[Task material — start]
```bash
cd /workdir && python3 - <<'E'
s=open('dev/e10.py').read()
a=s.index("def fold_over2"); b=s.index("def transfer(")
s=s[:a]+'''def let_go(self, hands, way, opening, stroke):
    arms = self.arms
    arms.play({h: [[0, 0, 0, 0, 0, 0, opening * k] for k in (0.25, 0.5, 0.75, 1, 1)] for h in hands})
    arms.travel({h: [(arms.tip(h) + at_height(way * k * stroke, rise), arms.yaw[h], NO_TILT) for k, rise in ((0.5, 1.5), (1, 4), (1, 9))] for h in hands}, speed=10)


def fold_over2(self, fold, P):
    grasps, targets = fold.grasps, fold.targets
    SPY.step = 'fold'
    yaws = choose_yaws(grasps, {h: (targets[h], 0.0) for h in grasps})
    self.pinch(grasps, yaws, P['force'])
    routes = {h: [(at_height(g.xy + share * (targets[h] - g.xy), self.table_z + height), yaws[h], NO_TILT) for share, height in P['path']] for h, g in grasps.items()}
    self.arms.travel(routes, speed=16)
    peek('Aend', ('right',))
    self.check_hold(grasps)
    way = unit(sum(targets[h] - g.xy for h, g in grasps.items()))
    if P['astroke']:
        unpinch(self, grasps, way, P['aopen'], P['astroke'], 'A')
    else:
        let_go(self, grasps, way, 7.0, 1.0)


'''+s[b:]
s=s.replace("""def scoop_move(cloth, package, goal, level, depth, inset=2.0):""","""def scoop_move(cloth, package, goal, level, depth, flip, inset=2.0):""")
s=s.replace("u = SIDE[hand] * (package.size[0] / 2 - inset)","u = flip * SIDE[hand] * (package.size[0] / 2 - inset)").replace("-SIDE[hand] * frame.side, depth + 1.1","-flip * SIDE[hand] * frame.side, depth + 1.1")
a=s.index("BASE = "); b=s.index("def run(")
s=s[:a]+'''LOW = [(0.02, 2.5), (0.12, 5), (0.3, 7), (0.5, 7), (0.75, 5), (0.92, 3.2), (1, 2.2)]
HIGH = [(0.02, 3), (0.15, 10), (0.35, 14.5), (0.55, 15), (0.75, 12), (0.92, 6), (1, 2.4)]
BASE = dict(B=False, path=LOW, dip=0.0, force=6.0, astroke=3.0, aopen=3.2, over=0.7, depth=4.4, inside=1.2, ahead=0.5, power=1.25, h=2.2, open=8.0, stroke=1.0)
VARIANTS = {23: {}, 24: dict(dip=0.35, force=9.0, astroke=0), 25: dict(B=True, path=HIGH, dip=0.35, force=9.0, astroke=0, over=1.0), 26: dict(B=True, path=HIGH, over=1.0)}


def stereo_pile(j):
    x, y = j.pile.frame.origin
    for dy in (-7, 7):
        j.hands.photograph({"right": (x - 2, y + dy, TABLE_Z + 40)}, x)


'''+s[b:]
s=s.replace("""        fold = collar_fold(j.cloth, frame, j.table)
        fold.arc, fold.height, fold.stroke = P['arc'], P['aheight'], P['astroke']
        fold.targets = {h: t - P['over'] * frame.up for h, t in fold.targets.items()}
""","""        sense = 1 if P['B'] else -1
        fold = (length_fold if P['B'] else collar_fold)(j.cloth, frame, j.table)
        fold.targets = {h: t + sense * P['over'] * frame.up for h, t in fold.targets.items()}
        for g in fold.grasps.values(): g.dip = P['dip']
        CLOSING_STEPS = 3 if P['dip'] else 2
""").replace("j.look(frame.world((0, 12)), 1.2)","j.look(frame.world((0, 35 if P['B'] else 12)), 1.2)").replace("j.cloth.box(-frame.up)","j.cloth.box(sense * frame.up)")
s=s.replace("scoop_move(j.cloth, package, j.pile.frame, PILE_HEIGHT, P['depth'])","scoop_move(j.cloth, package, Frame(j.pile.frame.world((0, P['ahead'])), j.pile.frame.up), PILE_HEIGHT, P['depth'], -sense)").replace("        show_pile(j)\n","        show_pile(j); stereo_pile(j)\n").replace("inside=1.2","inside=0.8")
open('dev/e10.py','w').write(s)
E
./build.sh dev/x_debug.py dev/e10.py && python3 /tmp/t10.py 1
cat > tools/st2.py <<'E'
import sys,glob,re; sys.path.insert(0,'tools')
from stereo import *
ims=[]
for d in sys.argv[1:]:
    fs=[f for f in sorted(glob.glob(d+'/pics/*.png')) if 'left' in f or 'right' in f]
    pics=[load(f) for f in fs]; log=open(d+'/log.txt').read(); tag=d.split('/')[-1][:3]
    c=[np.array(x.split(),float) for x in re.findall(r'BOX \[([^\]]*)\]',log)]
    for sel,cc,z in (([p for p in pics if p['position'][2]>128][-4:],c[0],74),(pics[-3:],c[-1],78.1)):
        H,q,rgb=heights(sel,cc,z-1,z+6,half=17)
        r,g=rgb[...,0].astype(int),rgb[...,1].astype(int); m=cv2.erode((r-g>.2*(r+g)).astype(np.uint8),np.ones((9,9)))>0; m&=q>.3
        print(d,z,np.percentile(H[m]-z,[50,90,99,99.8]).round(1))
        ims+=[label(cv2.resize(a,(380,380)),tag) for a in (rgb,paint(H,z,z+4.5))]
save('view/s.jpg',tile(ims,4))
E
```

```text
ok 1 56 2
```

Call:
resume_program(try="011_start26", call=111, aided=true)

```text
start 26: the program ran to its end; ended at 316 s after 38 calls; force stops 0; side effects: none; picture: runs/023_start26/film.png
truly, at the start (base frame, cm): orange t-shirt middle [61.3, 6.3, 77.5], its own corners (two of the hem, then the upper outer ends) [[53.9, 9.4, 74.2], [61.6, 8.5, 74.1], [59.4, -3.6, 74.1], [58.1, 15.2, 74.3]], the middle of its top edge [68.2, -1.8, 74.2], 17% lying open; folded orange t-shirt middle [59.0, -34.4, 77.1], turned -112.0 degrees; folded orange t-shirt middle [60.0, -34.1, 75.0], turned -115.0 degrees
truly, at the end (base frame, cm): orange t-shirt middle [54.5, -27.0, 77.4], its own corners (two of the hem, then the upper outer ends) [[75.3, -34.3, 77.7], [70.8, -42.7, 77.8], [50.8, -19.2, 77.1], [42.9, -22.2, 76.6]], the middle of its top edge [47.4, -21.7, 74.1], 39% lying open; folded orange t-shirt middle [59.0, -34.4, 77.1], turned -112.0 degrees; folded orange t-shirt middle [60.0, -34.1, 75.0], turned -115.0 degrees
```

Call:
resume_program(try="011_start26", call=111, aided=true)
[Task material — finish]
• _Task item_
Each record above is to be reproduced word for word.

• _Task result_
```bash
cd /workdir && python3 - <<'E'
s=open('dev/e10.py').read()
a=s.index("def fold_over2"); b=s.index("def transfer(")
s=s[:a]+'''def let_go(self, hands, way, opening, stroke):
    arms = self.arms
    arms.play({h: [[0, 0, 0, 0, 0, 0, opening * k] for k in (0.25, 0.5, 0.75, 1, 1)] for h in hands})
    arms.travel({h: [(arms.tip(h) + at_height(way * k * stroke, rise), arms.yaw[h], NO_TILT) for k, rise in ((0.5, 1.5), (1, 4), (1, 9))] for h in hands}, speed=10)


def fold_over2(self, fold, P):
    grasps, targets = fold.grasps, fold.targets
    SPY.step = 'fold'
    yaws = choose_yaws(grasps, {h: (targets[h], 0.0) for h in grasps})
    self.pinch(grasps, yaws, P['force'])
    routes = {h: [(at_height(g.xy + share * (targets[h] - g.xy), self.table_z + height), yaws[h], NO_TILT) for share, height in P['path']] for h, g in grasps.items()}
    self.arms.travel(routes, speed=16)
    peek('Aend', ('right',))
    self.check_hold(grasps)
    way = unit(sum(targets[h] - g.xy for h, g in grasps.items()))
    if P['astroke']:
        unpinch(self, grasps, way, P['aopen'], P['astroke'], 'A')
    else:
        let_go(self, grasps, way, 7.0, 1.0)


'''+s[b:]
s=s.replace("""def scoop_move(cloth, package, goal, level, depth, inset=2.0):""","""def scoop_move(cloth, package, goal, level, depth, flip, inset=2.0):""")
s=s.replace("u = SIDE[hand] * (package.size[0] / 2 - inset)","u = flip * SIDE[hand] * (package.size[0] / 2 - inset)").replace("-SIDE[hand] * frame.side, depth + 1.1","-flip * SIDE[hand] * frame.side, depth + 1.1")
a=s.index("BASE = "); b=s.index("def run(")
s=s[:a]+'''LOW = [(0.02, 2.5), (0.12, 5), (0.3, 7), (0.5, 7), (0.75, 5), (0.92, 3.2), (1, 2.2)]
HIGH = [(0.02, 3), (0.15, 10), (0.35, 14.5), (0.55, 15), (0.75, 12), (0.92, 6), (1, 2.4)]
BASE = dict(B=False, path=LOW, dip=0.0, force=6.0, astroke=3.0, aopen=3.2, over=0.7, depth=4.4, inside=1.2, ahead=0.5, power=1.25, h=2.2, open=8.0, stroke=1.0)
VARIANTS = {23: {}, 24: dict(dip=0.35, force=9.0, astroke=0), 25: dict(B=True, path=HIGH, dip=0.35, force=9.0, astroke=0, over=1.0), 26: dict(B=True, path=HIGH, over=1.0)}


def stereo_pile(j):
    x, y = j.pile.frame.origin
    for dy in (-7, 7):
        j.hands.photograph({"right": (x - 2, y + dy, TABLE_Z + 40)}, x)


'''+s[b:]
s=s.replace("""        fold = collar_fold(j.cloth, frame, j.table)
        fold.arc, fold.height, fold.stroke = P['arc'], P['aheight'], P['astroke']
        fold.targets = {h: t - P['over'] * frame.up for h, t in fold.targets.items()}
""","""        sense = 1 if P['B'] else -1
        fold = (length_fold if P['B'] else collar_fold)(j.cloth, frame, j.table)
        fold.targets = {h: t + sense * P['over'] * frame.up for h, t in fold.targets.items()}
        for g in fold.grasps.values(): g.dip = P['dip']
        CLOSING_STEPS = 3 if P['dip'] else 2
""").replace("j.look(frame.world((0, 12)), 1.2)","j.look(frame.world((0, 35 if P['B'] else 12)), 1.2)").replace("j.cloth.box(-frame.up)","j.cloth.box(sense * frame.up)")
s=s.replace("scoop_move(j.cloth, package, j.pile.frame, PILE_HEIGHT, P['depth'])","scoop_move(j.cloth, package, Frame(j.pile.frame.world((0, P['ahead'])), j.pile.frame.up), PILE_HEIGHT, P['depth'], -sense)").replace("        show_pile(j)\n","        show_pile(j); stereo_pile(j)\n").replace("inside=1.2","inside=0.8")
open('dev/e10.py','w').write(s)
E
./build.sh dev/x_debug.py dev/e10.py && python3 /tmp/t10.py 1
cat > tools/st2.py <<'E'
import sys,glob,re; sys.path.insert(0,'tools')
from stereo import *
ims=[]
for d in sys.argv[1:]:
    fs=[f for f in sorted(glob.glob(d+'/pics/*.png')) if 'left' in f or 'right' in f]
    pics=[load(f) for f in fs]; log=open(d+'/log.txt').read(); tag=d.split('/')[-1][:3]
    c=[np.array(x.split(),float) for x in re.findall(r'BOX \[([^\]]*)\]',log)]
    for sel,cc,z in (([p for p in pics if p['position'][2]>128][-4:],c[0],74),(pics[-3:],c[-1],78.1)):
        H,q,rgb=heights(sel,cc,z-1,z+6,half=17)
        r,g=rgb[...,0].astype(int),rgb[...,1].astype(int); m=cv2.erode((r-g>.2*(r+g)).astype(np.uint8),np.ones((9,9)))>0; m&=q>.3
        print(d,z,np.percentile(H[m]-z,[50,90,99,99.8]).round(1))
        ims+=[label(cv2.resize(a,(380,380)),tag) for a in (rgb,paint(H,z,z+4.5))]
save('view/s.jpg',tile(ims,4))
E
```

```text
ok 1 56 2
```

Call:
resume_program(try="011_start26", call=111, aided=true)

```text
start 26: the program ran to its end; ended at 316 s after 38 calls; force stops 0; side effects: none; picture: runs/023_start26/film.png
truly, at the start (base frame, cm): orange t-shirt middle [61.3, 6.3, 77.5], its own corners (two of the hem, then the upper outer ends) [[53.9, 9.4, 74.2], [61.6, 8.5, 74.1], [59.4, -3.6, 74.1], [58.1, 15.2, 74.3]], the middle of its top edge [68.2, -1.8, 74.2], 17% lying open; folded orange t-shirt middle [59.0, -34.4, 77.1], turned -112.0 degrees; folded orange t-shirt middle [60.0, -34.1, 75.0], turned -115.0 degrees
truly, at the end (base frame, cm): orange t-shirt middle [54.5, -27.0, 77.4], its own corners (two of the hem, then the upper outer ends) [[75.3, -34.3, 77.7], [70.8, -42.7, 77.8], [50.8, -19.2, 77.1], [42.9, -22.2, 76.6]], the middle of its top edge [47.4, -21.7, 74.1], 39% lying open; folded orange t-shirt middle [59.0, -34.4, 77.1], turned -112.0 degrees; folded orange t-shirt middle [60.0, -34.1, 75.0], turned -115.0 degrees
```

Call:
resume_program(try="011_start26", call=111, aided=true)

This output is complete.